Диану отыскали в тот же день, ближе к вечеру.
Она рассмотрела предложенные снимки и неуверенно сказала, что сходство есть, однако ей кажется, что женщина была другая. Следователь занервничал – что они в самом деле?! Сговорились, что ли?
– Вы же профессионал, – любезно сказал он Диане, жгучей даме лет сорока пяти. – Сами сказали, что давно работаете в парикмахерской сфере.
Должны разбираться во внешности, знать, как ее меняют. Верно? Так укажите конкретно – что в этой женщине не так? Прическа? Одежда? Или еще что-то более важное?
Диана долго мучилась, разглядывая снимки, но в конце концов заявила примерно то же, что и Матвеев: дама на снимках выглядит свежее, намного моложе и привлекательнее, чем в жизни. Та, которая спускалась по лестнице, показалась ей то ли пьяной, то ли больной… И уж конечно, не такой молодой.
– Я не обратила внимания, была она накрашена или нет… В подъезде не такой уж яркий свет, а время было позднее, и я так устала, что глаза просто не смотрели, – задумчиво протянула Диана. – Конечно, косметикой и переменой прически можно многого достичь… И все-таки не знаю, та женщина это или нет. Чересчур много перемен. И стиль одежды другой, и прическа, словом – все, все…
Она тоже запомнила, как была одета дама, спускавшаяся по лестнице. Описала ее пальто, грубые ботинки, гладкую прическу, бежевый, крупной вязки шарф… И этот мимолетный взгляд – одновременно равнодушный и настороженный, который дама бросила на них, когда они с Аллой посмотрели в ее сторону.

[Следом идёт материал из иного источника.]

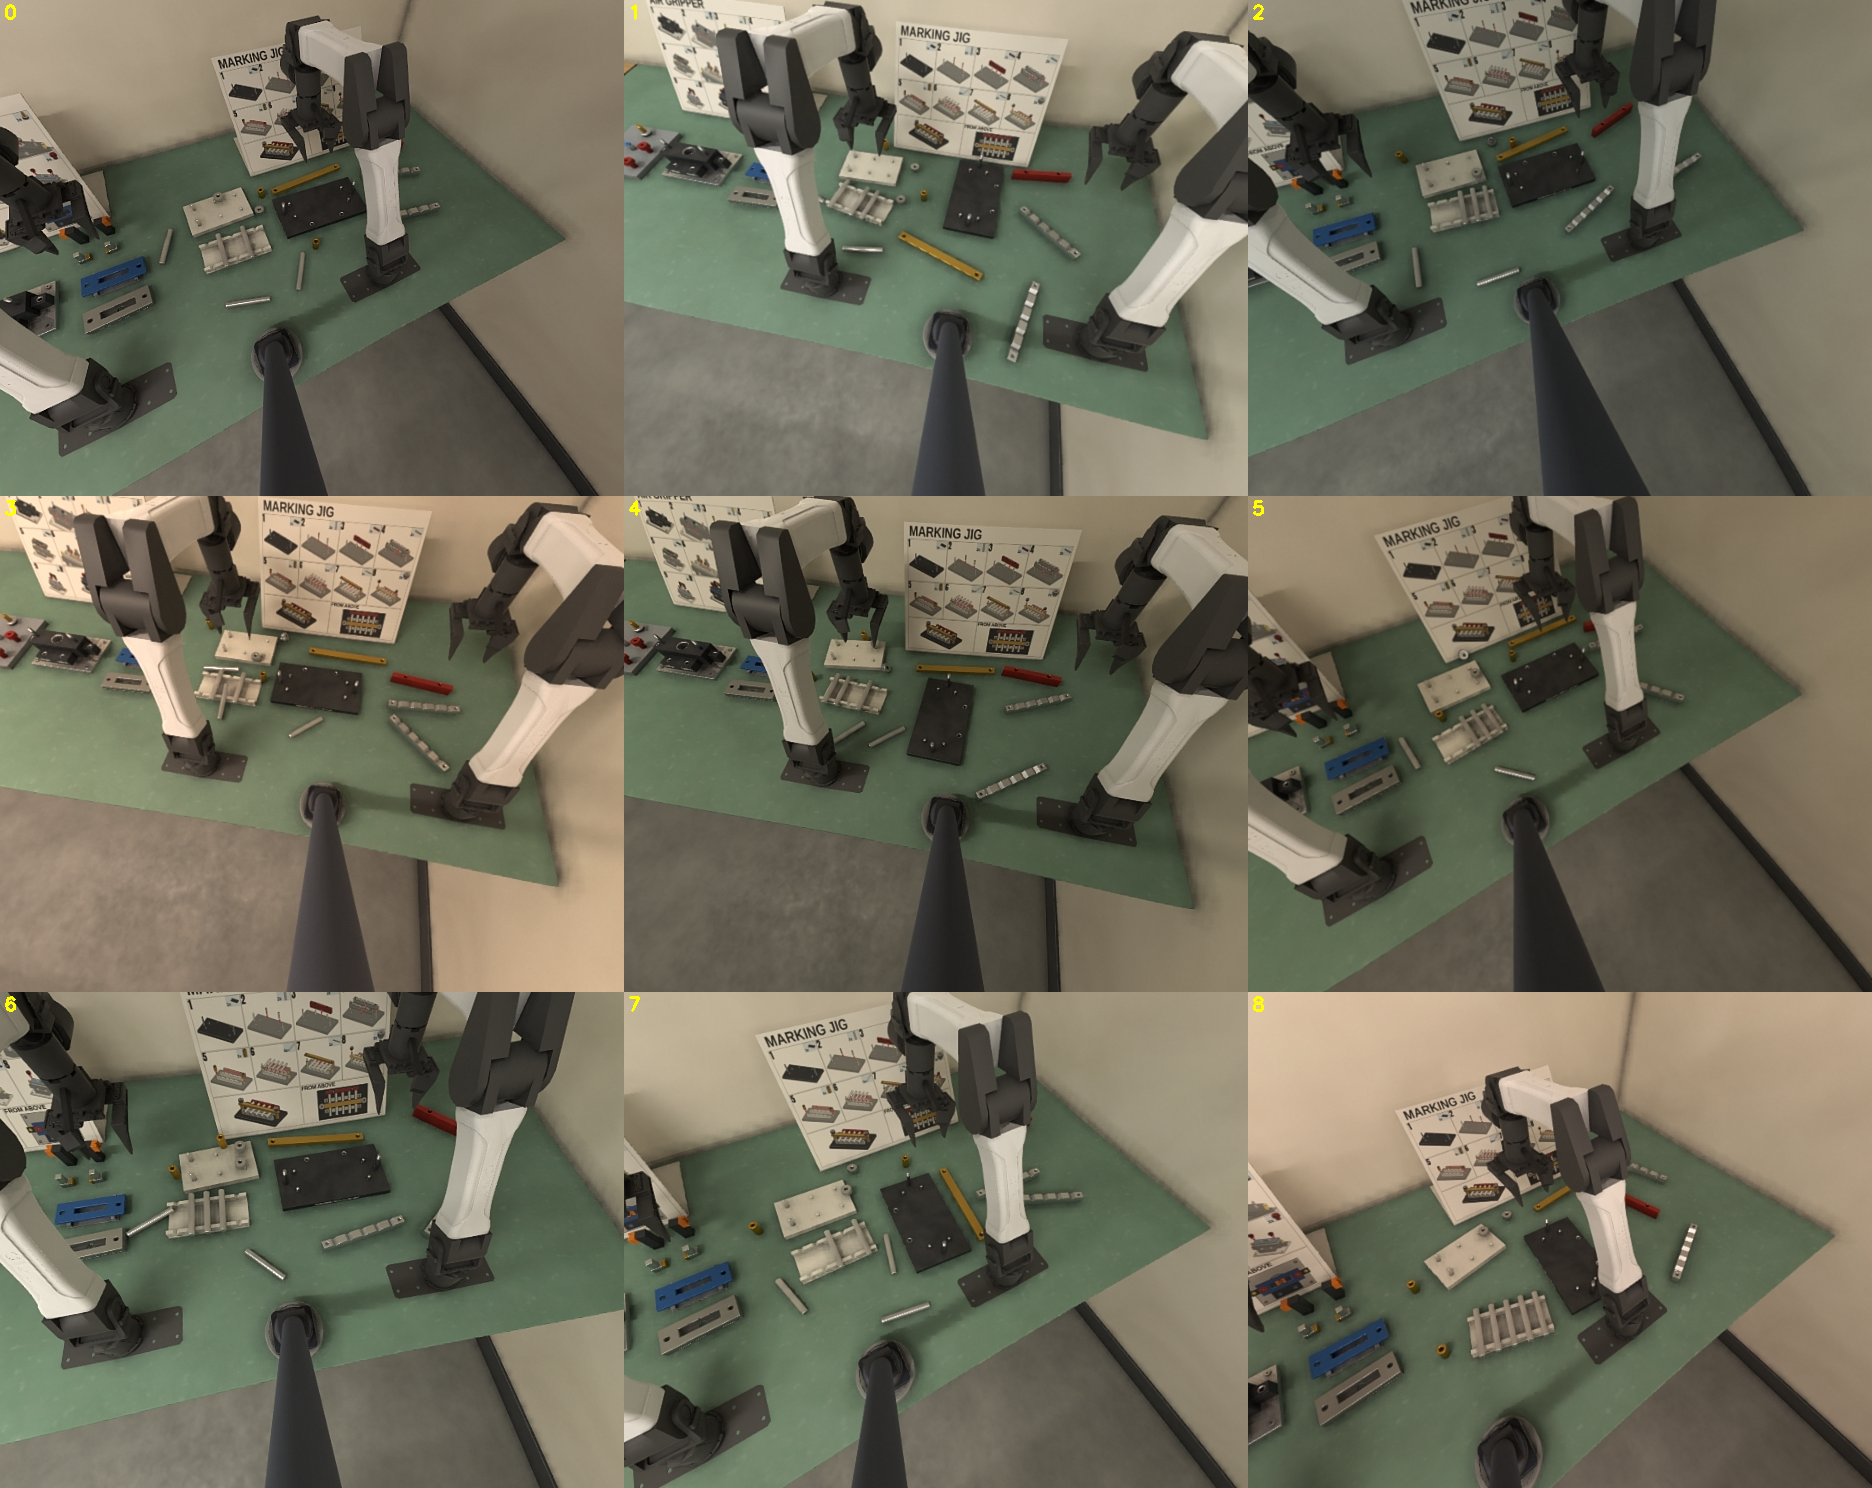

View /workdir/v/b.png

– Нет, она была трезвая, – решительно сказала Диана. – Просто шла как-то странно. Может, из-за пальто. Оно было очень узкое.
– У нее было что-нибудь в руках?
Диана попыталась вспомнить, но в конце концов смогла утверждать одно – ничего крупногабаритного дама с собой не несла. Если что и было, то обычная дамская сумка на плече или в руке.
Следователь и сам обратил внимание на некоторые странности в этих показаниях. Если бы он выслушал одного Матвеева, то просто решил бы, что парень крутит. Но эти новые свидетельницы – настоящий подарок судьбы. И у них-то не было никаких причин выкручиваться, он же не налоговый инспектор. Если допустить, что они видели в час ночи спускающуюся Васильковскую, то она, конечно, очень изменилась за три с половиной часа, со времени своего прошлого визита. Ведь Валентина Георгиевна описывала элегантную женщину в собольей шубке, накрашенную, ухоженную, с другой прической, в другой обуви. А в час ночи Васильковская выглядела куда более невзрачно. Зачем она переоделась и стерла косметику? Чтобы ее не опознали? Чтобы Екатерина Корзухина не узнала ее, поглядев в глазок, и снова впустила в квартиру?